Of the original four runways on Tinian, two are still operable: wide, white, gleaming strips made of coral and asphalt, surrounded by orange flame trees bent by the mild wind toward the ocean, and green spongy hills, and the encroaching thick, tall grass. The island is nearly empty now, down from a population of 20,000 U.S. servicemen in 1945 to 800 Chamorro natives, who fish, raise goats or herd cattle. Not far from the runways stands the bombed-out shell of the Japanese officers' quarters: charred timbers, a huge bomb hole in the roof, a tree blooming through the hole. Not far from there is what looks like a fresh grave, about 10 ft. by 18 ft., in a grassed-over area that once was "Atomic Bomb Pit No. 1 ," marked by a sign that resembles a picnic-area sign in a public park. Growing on the plot are a dwarfed and twisted coconut tree and a pometia tree that looks like a stalk of grapes stripped bare. Before the plot is a stone marker shaped like a public trash can with an inscription saying that here the Bomb was loaded up into the Enola Gay on the afternoon of Aug. 5. It was Agnew's day.

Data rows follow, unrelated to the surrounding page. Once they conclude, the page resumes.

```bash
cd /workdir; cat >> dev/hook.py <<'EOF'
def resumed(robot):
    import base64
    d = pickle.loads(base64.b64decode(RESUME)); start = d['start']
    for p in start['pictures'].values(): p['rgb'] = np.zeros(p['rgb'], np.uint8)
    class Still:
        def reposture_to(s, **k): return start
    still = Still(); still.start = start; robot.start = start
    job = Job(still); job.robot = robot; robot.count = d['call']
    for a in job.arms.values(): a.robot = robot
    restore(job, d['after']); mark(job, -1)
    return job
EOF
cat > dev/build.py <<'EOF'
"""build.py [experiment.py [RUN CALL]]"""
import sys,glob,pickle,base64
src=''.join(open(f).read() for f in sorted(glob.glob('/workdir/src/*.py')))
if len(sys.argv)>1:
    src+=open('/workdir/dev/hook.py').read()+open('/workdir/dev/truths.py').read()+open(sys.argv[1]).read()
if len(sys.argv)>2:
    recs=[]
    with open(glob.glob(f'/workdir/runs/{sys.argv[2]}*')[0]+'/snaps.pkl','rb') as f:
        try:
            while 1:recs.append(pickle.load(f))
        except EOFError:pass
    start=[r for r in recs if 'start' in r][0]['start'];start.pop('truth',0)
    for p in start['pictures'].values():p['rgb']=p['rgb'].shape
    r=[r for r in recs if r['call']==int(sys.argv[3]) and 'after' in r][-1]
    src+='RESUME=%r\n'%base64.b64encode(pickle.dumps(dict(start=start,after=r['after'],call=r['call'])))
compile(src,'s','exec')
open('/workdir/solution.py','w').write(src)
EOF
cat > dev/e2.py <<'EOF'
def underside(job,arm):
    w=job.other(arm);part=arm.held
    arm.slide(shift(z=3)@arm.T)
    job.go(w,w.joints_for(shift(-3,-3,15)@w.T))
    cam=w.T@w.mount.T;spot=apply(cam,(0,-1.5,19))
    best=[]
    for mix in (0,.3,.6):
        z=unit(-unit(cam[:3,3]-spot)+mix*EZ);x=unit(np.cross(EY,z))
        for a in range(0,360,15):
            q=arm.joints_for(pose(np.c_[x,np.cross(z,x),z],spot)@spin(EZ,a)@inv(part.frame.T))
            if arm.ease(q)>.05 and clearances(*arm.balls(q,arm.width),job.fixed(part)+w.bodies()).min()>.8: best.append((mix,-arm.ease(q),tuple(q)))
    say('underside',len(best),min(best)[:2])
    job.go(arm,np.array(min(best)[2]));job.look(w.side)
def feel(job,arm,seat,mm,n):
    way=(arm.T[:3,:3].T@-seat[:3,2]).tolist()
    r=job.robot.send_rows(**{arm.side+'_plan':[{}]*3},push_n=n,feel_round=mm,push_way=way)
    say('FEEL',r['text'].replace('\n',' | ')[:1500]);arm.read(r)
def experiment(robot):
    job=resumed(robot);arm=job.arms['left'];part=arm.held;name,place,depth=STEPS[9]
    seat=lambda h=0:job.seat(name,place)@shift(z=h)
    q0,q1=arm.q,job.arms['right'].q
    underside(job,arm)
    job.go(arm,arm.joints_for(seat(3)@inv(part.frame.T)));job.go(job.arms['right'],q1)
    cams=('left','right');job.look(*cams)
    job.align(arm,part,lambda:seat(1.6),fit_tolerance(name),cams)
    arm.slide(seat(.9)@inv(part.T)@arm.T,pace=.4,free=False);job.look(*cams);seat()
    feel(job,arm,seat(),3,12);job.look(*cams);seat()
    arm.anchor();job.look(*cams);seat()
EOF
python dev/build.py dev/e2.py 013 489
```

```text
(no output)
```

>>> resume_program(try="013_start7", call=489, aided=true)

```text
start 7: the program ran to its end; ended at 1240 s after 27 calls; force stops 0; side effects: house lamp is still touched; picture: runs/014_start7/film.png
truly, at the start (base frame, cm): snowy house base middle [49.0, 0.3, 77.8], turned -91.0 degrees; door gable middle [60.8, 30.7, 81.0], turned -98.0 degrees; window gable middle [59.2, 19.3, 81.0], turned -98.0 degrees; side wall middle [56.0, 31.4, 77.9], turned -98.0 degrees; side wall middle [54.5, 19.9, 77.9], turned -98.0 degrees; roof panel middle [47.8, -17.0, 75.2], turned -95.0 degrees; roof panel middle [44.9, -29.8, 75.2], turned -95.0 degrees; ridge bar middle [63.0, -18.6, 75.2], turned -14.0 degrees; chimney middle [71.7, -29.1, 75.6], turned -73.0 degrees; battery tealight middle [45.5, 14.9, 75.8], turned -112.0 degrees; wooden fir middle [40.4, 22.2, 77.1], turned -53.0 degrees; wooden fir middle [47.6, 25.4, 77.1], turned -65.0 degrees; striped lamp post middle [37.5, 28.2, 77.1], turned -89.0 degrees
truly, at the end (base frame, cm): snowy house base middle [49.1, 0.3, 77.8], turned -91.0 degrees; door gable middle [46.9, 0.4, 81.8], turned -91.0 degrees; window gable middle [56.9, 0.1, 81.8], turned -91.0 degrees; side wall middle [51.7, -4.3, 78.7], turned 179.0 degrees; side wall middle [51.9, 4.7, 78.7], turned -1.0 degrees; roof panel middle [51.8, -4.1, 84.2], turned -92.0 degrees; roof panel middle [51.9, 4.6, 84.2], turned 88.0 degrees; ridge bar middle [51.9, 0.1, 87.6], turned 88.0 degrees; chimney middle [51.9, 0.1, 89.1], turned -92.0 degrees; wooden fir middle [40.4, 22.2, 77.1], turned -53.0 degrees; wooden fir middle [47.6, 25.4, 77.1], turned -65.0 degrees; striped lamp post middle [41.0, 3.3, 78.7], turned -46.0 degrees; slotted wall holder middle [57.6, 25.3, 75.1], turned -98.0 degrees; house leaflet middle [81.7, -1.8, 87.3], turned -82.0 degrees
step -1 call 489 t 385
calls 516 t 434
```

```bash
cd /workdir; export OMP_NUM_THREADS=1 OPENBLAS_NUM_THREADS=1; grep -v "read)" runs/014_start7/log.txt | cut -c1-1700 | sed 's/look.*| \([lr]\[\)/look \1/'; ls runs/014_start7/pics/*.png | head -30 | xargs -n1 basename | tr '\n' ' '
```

"And then came the night of our mission. Our B-29s had a circle with a black arrow in it as their insignia. All the other B-29s had triangles or circles with letters of the alphabet. But the night before the mission, on Aug. 5, Tokyo Rose came on the radio and said, 'Black Arrow Squadron, we know who you are and what you are, and we are ready for you.' Early the next morning we didn't have black arrows anymore. We had triangles with letters, which I thought was chicken. But it was prudent.

"So off we went, flying near the Enola Gay all the way, all 13 hours. The weather plane had returned and reported that everything was peachy keen. A little before 8:15, the area was clear, the Enola Gay was right on target, and we were alongside, about a quarter-mile away. Then we caught the tone signal, which meant that the Bomb was armed and ready to drop. When the tone went off, that meant the Bomb was on the way down, so we dropped our measuring gauges, our own little 'bombs.' Then we saw the flash of light. And the camera was rolling. We must have been seven miles away when the shock waves hit the plane. All I remember is we sure got out of there in a hurry, which was fine by me. I just wanted to get home."